The first occasion on which Deal spent any significant time alone with Sera occurred in October 1996. Deal’s cousin invited Deal’s two children to her house for the afternoon, and upon hearing this, Sera invited Deal to accompany him on a drive. After taking the children to the cousin’s house, Sera and Deal drove to nearby Monticello, Arkansas. During the drive to Monticello, Sera told Deal that he-had a six-pack of beer in the trunk of the car and asked her if she would like one. Deal agreed, and Sera pulled the car over to the side of the road to get the drink from the trunk. Sera remained at the rear of the car for some time, prompting Deal to ask what was taking him so long. Sera replied that he was mixing himself a drink. When he returned to the car, Sera handed Deal a bottle of beer and continued driving. When Deal finished drinking the beer, Sera again pulled the car over and retrieved a second beer for her from the trunk of the car. Deal drank the second beer and the two drove around Monticello. Deal testified that from that point forward, she has no memory of most of the events of the afternoon. Without her knowledge, Sera drove her to the bed and breakfast at which he was staying in Warren. While Deal was unconscious and without her consent, Sera penetrated her vagina with his penis and ejaculated on her face. These actions were recorded on the videotape found by Mrs. Sera. After the episode, Sera drove Deal to her cousin’s house to pick up her children. Her cousin testified that Deal “seemed confused” and was no longer wearing the socks and tee-shirt that she had been wearing when she left on the trip with Sera. Tr. at 2093. Deal has no memory of picking up her children. Her next clear memory is of waking up the next morning for work. Upon awakening, nothing indicated to Deal that she had sexual intercourse the prior evening.

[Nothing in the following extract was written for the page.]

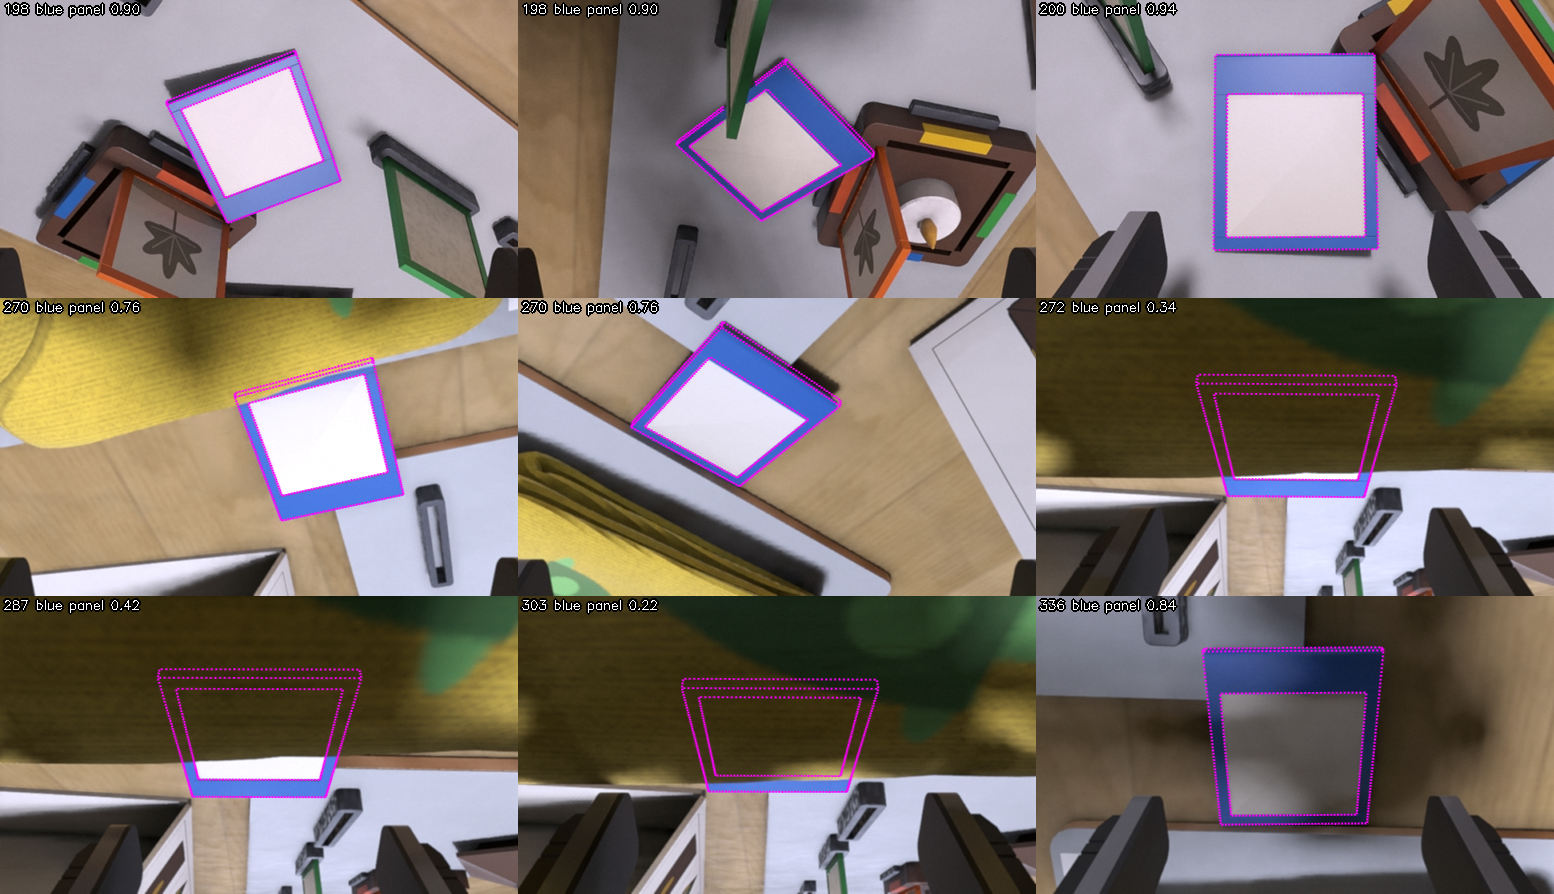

The couple’s next trip was to a casino in Greenville, Mississippi. Again Sera packed beer in the trunk of his car. Sera gave Deal alcoholic drinks both on the drive to Greenville and at the casino. Deal testified that she cannot recall leaving the casino or the return trip to Warren. Her next memory is of waking up the following morning on the couch in the living room of the bed and breakfast. Sera insinuated that she had consumed too much alcohol the day before.
In late October or early November 1996, Deal accompanied Sera on a third out-of-town trip. The two drove to Little Rock, Arkansas, to dine at the Macaroni Grill restaurant. Along the way, Sera stopped and bought two individual cans of beer. Deal drank one of the beers and had a few drinks from the other. During dinner, Deal drank a glass of wine and a glass of water. Near the end of dinner, Deal went to the restroom. After she returned to the table and finished her water, she began to feel ill and have stomach cramps. Deal testified that her last recollection of the evening was walking to the car in the restaurant parking lot. She did not become aware again until the next morning when she awoke in Sera’s bed at a bed and breakfast. She found herself wearing
The couple’s only consensual intimate encounter occurred in mid-November 1996 at a bed and breakfast. Deal testified that she was conscious throughout and that the encounter was not videotaped. Deal returned to her own home after the encounter; she did not stay overnight at the bed and breakfast. The two stopped dating soon thereafter. Deal’s last encounter with Sera was on December 12, 1996, when she witnessed Sera holding an unconscious woman, whom Deal recognized as Hay-good, in his arms as he entered the bed and breakfast.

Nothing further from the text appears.